Duel entre deux marchands du désert. L’enlèvement, cette semaine, d’un gendarme mauritanien à Adel Begrou par un groupe armé ressuscite le débat autour de la question de la lutte contre le terrorisme engagée par Ould Abdel Aziz depuis plus de deux ans.
La complexité du dossier sécuritaire dans la zone sahélo-saharienne englobe des enjeux et des intérêts, souvent antagoniques, des acteurs.

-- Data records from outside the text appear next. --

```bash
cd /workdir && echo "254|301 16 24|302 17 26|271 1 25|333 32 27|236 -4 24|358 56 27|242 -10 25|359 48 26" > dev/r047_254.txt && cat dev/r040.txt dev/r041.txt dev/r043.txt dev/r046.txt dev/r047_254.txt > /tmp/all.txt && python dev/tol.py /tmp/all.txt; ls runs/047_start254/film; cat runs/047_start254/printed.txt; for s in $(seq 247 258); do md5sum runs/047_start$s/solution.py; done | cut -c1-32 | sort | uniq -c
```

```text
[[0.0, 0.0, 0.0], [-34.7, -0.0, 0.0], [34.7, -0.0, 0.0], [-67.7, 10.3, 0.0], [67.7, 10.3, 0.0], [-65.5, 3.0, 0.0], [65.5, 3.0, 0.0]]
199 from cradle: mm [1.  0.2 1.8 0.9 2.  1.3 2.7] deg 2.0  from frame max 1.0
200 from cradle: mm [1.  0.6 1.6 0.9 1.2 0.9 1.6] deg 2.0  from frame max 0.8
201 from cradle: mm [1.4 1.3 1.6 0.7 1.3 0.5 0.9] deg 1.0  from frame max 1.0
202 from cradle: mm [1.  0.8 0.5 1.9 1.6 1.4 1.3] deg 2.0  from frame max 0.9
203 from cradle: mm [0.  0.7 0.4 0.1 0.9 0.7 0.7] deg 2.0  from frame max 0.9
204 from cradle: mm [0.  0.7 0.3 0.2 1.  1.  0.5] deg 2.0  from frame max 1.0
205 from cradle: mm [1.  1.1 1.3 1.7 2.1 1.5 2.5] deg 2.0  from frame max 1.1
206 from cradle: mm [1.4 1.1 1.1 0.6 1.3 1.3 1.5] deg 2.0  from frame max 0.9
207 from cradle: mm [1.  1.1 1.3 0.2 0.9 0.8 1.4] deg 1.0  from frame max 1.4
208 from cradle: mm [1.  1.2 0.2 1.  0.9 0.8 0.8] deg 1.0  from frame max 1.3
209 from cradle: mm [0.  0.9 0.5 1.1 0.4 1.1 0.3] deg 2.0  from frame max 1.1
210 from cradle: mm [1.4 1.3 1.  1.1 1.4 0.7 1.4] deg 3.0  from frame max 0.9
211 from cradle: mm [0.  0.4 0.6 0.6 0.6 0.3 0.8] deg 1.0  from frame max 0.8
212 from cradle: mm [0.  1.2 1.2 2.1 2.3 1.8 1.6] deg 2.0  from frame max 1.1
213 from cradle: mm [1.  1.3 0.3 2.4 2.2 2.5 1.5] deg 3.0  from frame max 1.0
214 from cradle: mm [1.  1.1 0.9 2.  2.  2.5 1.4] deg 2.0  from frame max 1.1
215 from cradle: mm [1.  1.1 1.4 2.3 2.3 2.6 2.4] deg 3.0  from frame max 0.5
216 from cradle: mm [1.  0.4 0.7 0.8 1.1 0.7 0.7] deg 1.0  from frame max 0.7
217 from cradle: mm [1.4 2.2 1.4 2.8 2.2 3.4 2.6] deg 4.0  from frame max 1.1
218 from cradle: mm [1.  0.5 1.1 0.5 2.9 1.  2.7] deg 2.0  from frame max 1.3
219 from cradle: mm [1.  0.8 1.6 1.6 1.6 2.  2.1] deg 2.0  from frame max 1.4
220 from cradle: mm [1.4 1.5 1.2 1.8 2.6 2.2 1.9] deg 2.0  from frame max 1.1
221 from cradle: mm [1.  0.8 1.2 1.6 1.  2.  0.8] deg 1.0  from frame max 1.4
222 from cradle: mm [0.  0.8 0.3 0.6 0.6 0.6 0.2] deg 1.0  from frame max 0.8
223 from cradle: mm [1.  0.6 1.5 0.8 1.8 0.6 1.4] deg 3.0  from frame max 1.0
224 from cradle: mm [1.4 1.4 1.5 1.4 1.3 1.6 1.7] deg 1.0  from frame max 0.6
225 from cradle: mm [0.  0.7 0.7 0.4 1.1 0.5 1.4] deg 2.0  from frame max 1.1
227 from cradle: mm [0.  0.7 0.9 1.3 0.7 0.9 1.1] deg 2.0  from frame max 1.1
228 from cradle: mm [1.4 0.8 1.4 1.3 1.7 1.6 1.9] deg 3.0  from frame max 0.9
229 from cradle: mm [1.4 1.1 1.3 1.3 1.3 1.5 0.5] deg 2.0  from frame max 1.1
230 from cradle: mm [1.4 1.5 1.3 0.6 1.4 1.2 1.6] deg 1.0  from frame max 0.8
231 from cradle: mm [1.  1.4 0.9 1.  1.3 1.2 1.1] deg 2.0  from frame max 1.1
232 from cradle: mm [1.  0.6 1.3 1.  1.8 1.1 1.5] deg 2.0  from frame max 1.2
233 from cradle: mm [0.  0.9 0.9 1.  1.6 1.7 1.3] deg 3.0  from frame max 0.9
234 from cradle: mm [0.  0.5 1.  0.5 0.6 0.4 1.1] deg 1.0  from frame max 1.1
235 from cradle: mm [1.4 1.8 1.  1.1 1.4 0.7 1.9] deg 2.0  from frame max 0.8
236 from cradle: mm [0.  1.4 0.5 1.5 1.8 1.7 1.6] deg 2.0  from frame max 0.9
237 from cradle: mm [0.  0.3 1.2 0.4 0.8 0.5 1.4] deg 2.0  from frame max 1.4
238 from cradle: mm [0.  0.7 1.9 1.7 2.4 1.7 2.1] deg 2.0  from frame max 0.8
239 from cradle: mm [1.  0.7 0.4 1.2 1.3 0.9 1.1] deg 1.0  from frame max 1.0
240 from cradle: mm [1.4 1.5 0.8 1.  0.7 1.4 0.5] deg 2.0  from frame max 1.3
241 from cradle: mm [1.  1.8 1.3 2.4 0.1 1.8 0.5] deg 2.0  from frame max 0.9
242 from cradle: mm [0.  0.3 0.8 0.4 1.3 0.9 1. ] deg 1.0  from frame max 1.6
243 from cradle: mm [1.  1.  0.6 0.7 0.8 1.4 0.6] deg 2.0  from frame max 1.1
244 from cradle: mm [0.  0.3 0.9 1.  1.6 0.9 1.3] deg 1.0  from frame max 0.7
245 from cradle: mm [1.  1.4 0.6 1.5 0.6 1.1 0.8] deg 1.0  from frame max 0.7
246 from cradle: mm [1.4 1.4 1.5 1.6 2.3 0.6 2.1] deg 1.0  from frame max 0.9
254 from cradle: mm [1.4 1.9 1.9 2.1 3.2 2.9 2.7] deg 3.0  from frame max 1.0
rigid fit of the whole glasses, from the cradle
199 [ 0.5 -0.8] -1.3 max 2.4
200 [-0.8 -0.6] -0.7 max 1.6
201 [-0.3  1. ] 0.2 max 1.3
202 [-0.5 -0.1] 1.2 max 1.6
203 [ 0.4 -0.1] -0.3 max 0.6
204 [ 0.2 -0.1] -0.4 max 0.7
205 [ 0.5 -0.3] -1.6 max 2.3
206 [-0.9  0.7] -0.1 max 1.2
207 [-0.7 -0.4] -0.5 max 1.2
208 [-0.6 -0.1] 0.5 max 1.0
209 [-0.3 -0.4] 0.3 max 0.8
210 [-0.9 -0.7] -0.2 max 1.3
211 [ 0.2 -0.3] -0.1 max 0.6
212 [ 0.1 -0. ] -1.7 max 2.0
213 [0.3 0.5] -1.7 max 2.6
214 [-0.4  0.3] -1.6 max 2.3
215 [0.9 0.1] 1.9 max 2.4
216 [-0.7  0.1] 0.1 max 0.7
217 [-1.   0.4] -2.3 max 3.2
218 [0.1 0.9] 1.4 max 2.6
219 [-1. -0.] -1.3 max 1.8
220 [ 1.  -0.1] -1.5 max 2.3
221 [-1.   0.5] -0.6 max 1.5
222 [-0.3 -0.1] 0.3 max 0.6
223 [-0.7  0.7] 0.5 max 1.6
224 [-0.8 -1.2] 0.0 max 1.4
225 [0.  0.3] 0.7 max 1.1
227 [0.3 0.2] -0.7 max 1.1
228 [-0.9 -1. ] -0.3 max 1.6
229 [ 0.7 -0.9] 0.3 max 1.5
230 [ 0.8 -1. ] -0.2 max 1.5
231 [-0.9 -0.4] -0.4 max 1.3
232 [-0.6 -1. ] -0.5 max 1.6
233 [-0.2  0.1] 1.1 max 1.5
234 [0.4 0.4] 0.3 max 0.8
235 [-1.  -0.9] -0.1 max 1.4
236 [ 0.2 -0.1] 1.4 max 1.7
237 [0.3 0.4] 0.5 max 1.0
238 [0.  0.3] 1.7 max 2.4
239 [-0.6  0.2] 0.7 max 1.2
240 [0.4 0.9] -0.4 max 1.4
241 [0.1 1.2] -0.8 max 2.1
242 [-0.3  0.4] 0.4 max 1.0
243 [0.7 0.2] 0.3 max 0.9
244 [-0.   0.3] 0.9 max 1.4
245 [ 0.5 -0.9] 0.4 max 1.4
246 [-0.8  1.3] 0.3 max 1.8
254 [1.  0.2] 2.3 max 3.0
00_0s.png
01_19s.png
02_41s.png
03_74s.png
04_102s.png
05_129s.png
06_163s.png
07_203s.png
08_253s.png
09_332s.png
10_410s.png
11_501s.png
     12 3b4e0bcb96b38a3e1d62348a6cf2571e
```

Il y a, d’abord, les intérêts des groupes armés sur le terrain (djihadistes, trafiquants en tous genres, vendeurs d’otages etc). Il y a, ensuite, ceux des Etats de la sous-région. Il y a aussi ceux des « négociateurs », genre Moustapaha Chafi et Jean Marc Gadoulet, devenus presque incontournables pour la libération des otages et travaillant directement avec les services secrets occidentaux. Et enfin, il y a les intérêts des puissances, notamment la France et les Etats-Unis qui, pour des raisons géostratégiques, portent un regard assez visible sur la région.
A son investiture, en 2009, Ould Abdel Aziz n’a pas caché ses intentions : la lutte contre le terrorisme sera la priorité des priorités. Il l’a répété à l’infini, parfois avec un élan belliciste, pour marquer sa détermination, en disant que ce « combat est irréversible quel qu’en soit le prix ».
Contre un ennemi invisible, Aziz va utiliser ses propres armes : les GSI, unités spéciales mobiles bien équipées, création d’une zone militaire interdite de 160 000 kilomètres carrés et un ratissage aérien pour orienter les unités spéciales vers des cibles potentielles ou déclarées.
La riposte ne tarde pas à venir. Trois humanitaires espagnols sont enlevés entre Nouakchott et Nouadhibou et acheminés vers les camps d’Aqmi, en traversant le territoire mauritanien d’est en ouest (en aller et retour). Mais, Aziz a de la baraka, en quelque sorte, puisque les services secrets mauritaniens réussissent à enlever, pour leur part, le principal auteur du rapt qui a livré les otages aux terroristes, Oumar Sahraoui.
Mais, lorsque les marchandages commencent, Moustapha Ould Limam Chafi, opposant mauritanien faisant office de Conseiller du Président du Faso, fait son intrusion. Et là, les choses se gâtent. Un peu pour tout le monde. Pour les Occidentaux qui n’ont pas la même approche ainsi que pour les Etats de la sous-région.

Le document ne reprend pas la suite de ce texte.